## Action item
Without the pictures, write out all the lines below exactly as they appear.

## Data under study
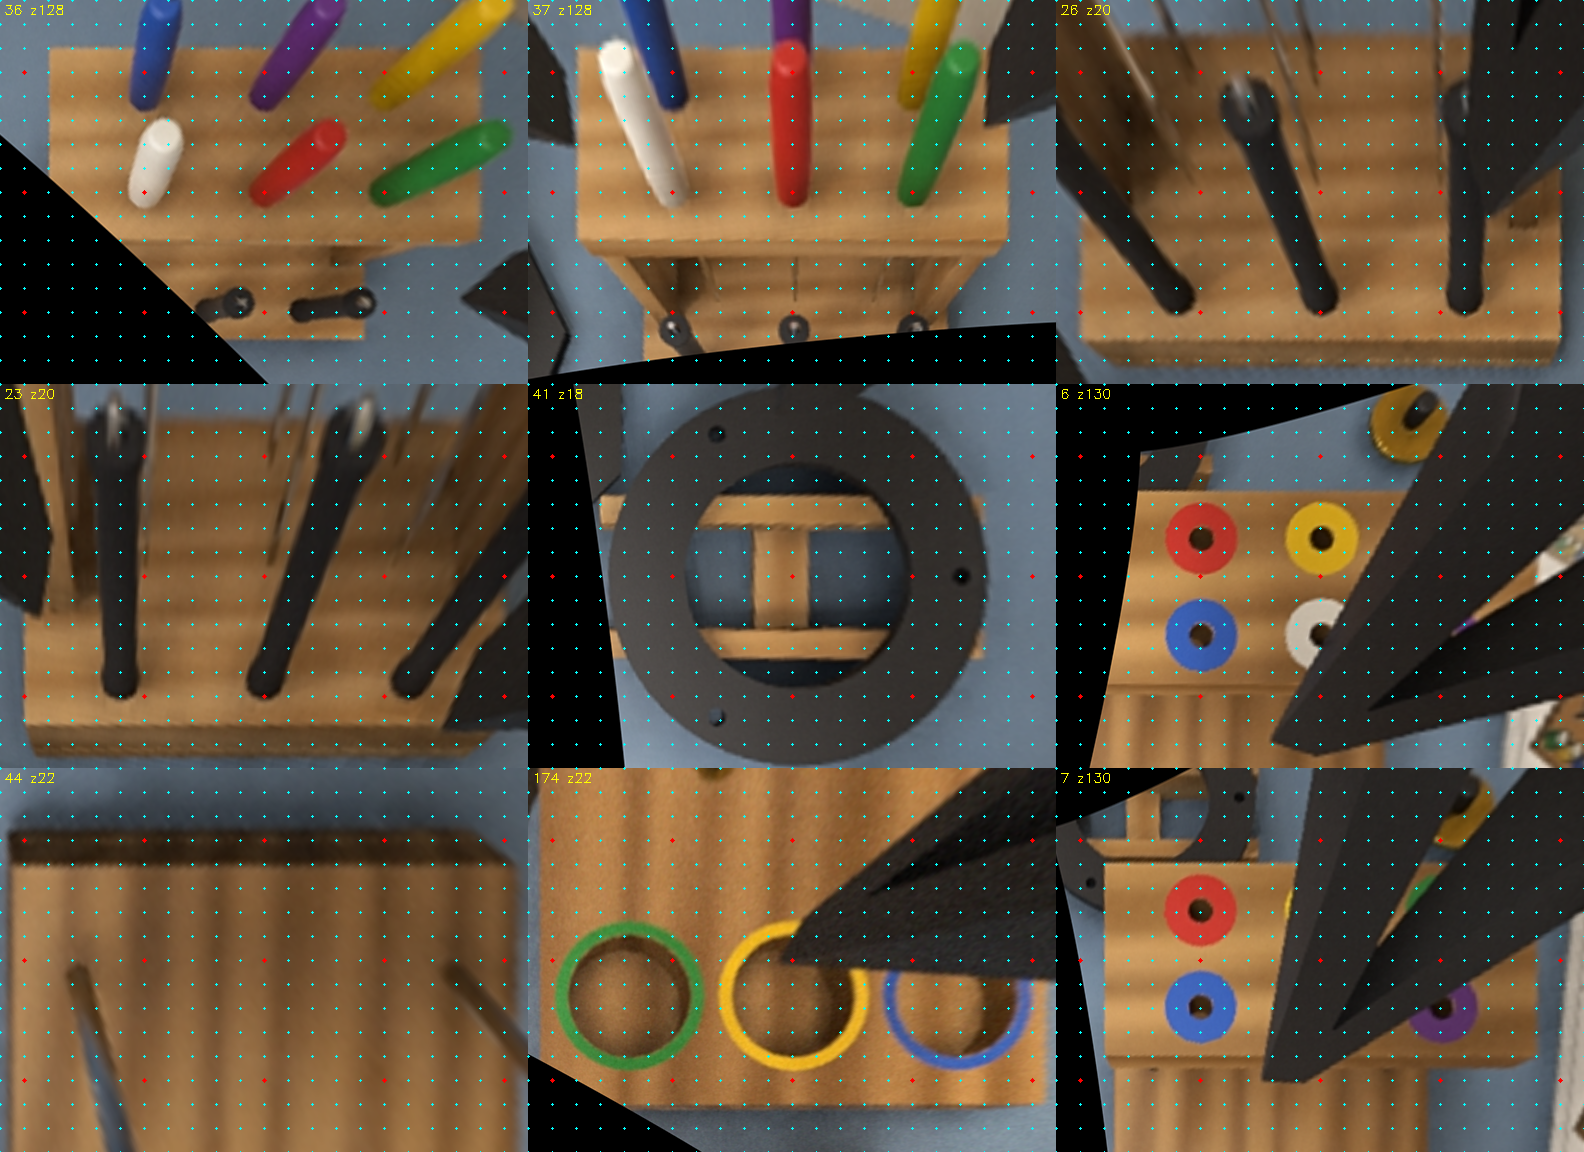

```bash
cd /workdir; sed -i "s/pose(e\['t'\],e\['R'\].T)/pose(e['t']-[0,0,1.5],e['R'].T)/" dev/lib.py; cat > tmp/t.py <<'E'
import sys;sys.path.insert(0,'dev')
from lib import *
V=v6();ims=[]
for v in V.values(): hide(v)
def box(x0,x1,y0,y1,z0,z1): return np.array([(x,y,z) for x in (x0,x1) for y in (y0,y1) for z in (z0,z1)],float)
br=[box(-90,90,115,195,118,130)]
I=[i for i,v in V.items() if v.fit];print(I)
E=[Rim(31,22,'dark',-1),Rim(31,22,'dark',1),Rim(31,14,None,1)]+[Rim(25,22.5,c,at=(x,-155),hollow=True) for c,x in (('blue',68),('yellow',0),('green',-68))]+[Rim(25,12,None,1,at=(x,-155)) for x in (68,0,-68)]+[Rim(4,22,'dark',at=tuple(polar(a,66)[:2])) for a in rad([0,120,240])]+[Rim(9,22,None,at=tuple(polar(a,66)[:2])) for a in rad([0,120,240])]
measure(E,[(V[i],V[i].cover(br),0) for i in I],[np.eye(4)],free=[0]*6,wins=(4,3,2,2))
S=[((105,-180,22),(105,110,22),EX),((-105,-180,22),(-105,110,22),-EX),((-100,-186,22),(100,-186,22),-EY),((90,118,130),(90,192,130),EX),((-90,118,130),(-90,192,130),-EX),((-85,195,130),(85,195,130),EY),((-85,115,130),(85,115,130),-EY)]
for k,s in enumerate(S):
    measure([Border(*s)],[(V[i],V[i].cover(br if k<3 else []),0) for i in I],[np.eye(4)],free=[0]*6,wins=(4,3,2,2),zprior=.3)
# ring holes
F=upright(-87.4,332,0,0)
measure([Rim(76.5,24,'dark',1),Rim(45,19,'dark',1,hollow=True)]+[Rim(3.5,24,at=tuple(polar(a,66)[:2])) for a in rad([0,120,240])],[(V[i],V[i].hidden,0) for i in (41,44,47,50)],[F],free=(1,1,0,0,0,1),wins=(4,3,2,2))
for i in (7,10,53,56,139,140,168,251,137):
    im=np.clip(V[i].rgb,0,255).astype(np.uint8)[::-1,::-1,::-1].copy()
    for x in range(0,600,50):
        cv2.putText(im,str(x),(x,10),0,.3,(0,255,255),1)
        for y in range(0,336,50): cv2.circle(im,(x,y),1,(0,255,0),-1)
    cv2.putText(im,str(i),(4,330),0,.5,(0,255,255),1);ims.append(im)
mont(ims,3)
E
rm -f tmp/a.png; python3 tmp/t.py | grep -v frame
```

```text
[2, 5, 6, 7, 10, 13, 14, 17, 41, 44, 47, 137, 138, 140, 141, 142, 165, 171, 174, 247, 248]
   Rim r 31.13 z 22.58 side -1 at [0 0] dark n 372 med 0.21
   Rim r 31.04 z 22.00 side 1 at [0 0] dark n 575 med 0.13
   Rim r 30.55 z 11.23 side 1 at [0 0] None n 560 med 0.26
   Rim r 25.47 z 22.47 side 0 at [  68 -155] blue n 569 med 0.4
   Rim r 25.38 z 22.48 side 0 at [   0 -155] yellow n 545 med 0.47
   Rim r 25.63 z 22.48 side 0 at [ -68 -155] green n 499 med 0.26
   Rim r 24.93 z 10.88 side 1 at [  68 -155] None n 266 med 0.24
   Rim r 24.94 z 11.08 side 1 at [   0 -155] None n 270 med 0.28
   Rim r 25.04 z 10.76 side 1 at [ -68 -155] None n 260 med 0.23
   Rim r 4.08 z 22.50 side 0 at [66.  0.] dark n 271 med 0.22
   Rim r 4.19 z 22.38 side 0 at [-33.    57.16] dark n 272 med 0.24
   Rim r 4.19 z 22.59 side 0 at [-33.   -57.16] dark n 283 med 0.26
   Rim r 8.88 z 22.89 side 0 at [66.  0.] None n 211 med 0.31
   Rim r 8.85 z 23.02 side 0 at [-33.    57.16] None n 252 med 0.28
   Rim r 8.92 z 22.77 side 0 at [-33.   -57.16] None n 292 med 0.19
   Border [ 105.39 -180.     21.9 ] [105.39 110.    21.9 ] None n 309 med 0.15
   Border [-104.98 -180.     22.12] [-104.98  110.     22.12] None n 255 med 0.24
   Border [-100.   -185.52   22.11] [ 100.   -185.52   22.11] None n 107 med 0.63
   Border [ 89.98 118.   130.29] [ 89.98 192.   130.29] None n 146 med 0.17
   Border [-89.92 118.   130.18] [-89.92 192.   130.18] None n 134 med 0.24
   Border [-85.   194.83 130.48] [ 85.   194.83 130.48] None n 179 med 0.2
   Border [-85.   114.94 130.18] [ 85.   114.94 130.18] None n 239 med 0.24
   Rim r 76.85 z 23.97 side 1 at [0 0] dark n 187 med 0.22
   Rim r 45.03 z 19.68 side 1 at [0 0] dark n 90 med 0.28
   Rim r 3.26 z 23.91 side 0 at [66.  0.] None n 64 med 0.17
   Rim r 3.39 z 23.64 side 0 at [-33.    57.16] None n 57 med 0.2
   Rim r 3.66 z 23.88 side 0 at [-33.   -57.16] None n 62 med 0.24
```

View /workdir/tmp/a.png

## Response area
```bash
cd /workdir; sed -i "s/pose(e\['t'\],e\['R'\].T)/pose(e['t']-[0,0,1.5],e['R'].T)/" dev/lib.py; cat > tmp/t.py <<'E'
import sys;sys.path.insert(0,'dev')
from lib import *
V=v6();ims=[]
for v in V.values(): hide(v)
def box(x0,x1,y0,y1,z0,z1): return np.array([(x,y,z) for x in (x0,x1) for y in (y0,y1) for z in (z0,z1)],float)
br=[box(-90,90,115,195,118,130)]
I=[i for i,v in V.items() if v.fit];print(I)
E=[Rim(31,22,'dark',-1),Rim(31,22,'dark',1),Rim(31,14,None,1)]+[Rim(25,22.5,c,at=(x,-155),hollow=True) for c,x in (('blue',68),('yellow',0),('green',-68))]+[Rim(25,12,None,1,at=(x,-155)) for x in (68,0,-68)]+[Rim(4,22,'dark',at=tuple(polar(a,66)[:2])) for a in rad([0,120,240])]+[Rim(9,22,None,at=tuple(polar(a,66)[:2])) for a in rad([0,120,240])]
measure(E,[(V[i],V[i].cover(br),0) for i in I],[np.eye(4)],free=[0]*6,wins=(4,3,2,2))
S=[((105,-180,22),(105,110,22),EX),((-105,-180,22),(-105,110,22),-EX),((-100,-186,22),(100,-186,22),-EY),((90,118,130),(90,192,130),EX),((-90,118,130),(-90,192,130),-EX),((-85,195,130),(85,195,130),EY),((-85,115,130),(85,115,130),-EY)]
for k,s in enumerate(S):
    measure([Border(*s)],[(V[i],V[i].cover(br if k<3 else []),0) for i in I],[np.eye(4)],free=[0]*6,wins=(4,3,2,2),zprior=.3)
# ring holes
F=upright(-87.4,332,0,0)
measure([Rim(76.5,24,'dark',1),Rim(45,19,'dark',1,hollow=True)]+[Rim(3.5,24,at=tuple(polar(a,66)[:2])) for a in rad([0,120,240])],[(V[i],V[i].hidden,0) for i in (41,44,47,50)],[F],free=(1,1,0,0,0,1),wins=(4,3,2,2))
for i in (7,10,53,56,139,140,168,251,137):
    im=np.clip(V[i].rgb,0,255).astype(np.uint8)[::-1,::-1,::-1].copy()
    for x in range(0,600,50):
        cv2.putText(im,str(x),(x,10),0,.3,(0,255,255),1)
        for y in range(0,336,50): cv2.circle(im,(x,y),1,(0,255,0),-1)
    cv2.putText(im,str(i),(4,330),0,.5,(0,255,255),1);ims.append(im)
mont(ims,3)
E
rm -f tmp/a.png; python3 tmp/t.py | grep -v frame
```

```text
[2, 5, 6, 7, 10, 13, 14, 17, 41, 44, 47, 137, 138, 140, 141, 142, 165, 171, 174, 247, 248]
   Rim r 31.13 z 22.58 side -1 at [0 0] dark n 372 med 0.21
   Rim r 31.04 z 22.00 side 1 at [0 0] dark n 575 med 0.13
   Rim r 30.55 z 11.23 side 1 at [0 0] None n 560 med 0.26
   Rim r 25.47 z 22.47 side 0 at [  68 -155] blue n 569 med 0.4
   Rim r 25.38 z 22.48 side 0 at [   0 -155] yellow n 545 med 0.47
   Rim r 25.63 z 22.48 side 0 at [ -68 -155] green n 499 med 0.26
   Rim r 24.93 z 10.88 side 1 at [  68 -155] None n 266 med 0.24
   Rim r 24.94 z 11.08 side 1 at [   0 -155] None n 270 med 0.28
   Rim r 25.04 z 10.76 side 1 at [ -68 -155] None n 260 med 0.23
   Rim r 4.08 z 22.50 side 0 at [66.  0.] dark n 271 med 0.22
   Rim r 4.19 z 22.38 side 0 at [-33.    57.16] dark n 272 med 0.24
   Rim r 4.19 z 22.59 side 0 at [-33.   -57.16] dark n 283 med 0.26
   Rim r 8.88 z 22.89 side 0 at [66.  0.] None n 211 med 0.31
   Rim r 8.85 z 23.02 side 0 at [-33.    57.16] None n 252 med 0.28
   Rim r 8.92 z 22.77 side 0 at [-33.   -57.16] None n 292 med 0.19
   Border [ 105.39 -180.     21.9 ] [105.39 110.    21.9 ] None n 309 med 0.15
   Border [-104.98 -180.     22.12] [-104.98  110.     22.12] None n 255 med 0.24
   Border [-100.   -185.52   22.11] [ 100.   -185.52   22.11] None n 107 med 0.63
   Border [ 89.98 118.   130.29] [ 89.98 192.   130.29] None n 146 med 0.17
   Border [-89.92 118.   130.18] [-89.92 192.   130.18] None n 134 med 0.24
   Border [-85.   194.83 130.48] [ 85.   194.83 130.48] None n 179 med 0.2
   Border [-85.   114.94 130.18] [ 85.   114.94 130.18] None n 239 med 0.24
   Rim r 76.85 z 23.97 side 1 at [0 0] dark n 187 med 0.22
   Rim r 45.03 z 19.68 side 1 at [0 0] dark n 90 med 0.28
   Rim r 3.26 z 23.91 side 0 at [66.  0.] None n 64 med 0.17
   Rim r 3.39 z 23.64 side 0 at [-33.    57.16] None n 57 med 0.2
   Rim r 3.66 z 23.88 side 0 at [-33.   -57.16] None n 62 med 0.24
```

View /workdir/tmp/a.png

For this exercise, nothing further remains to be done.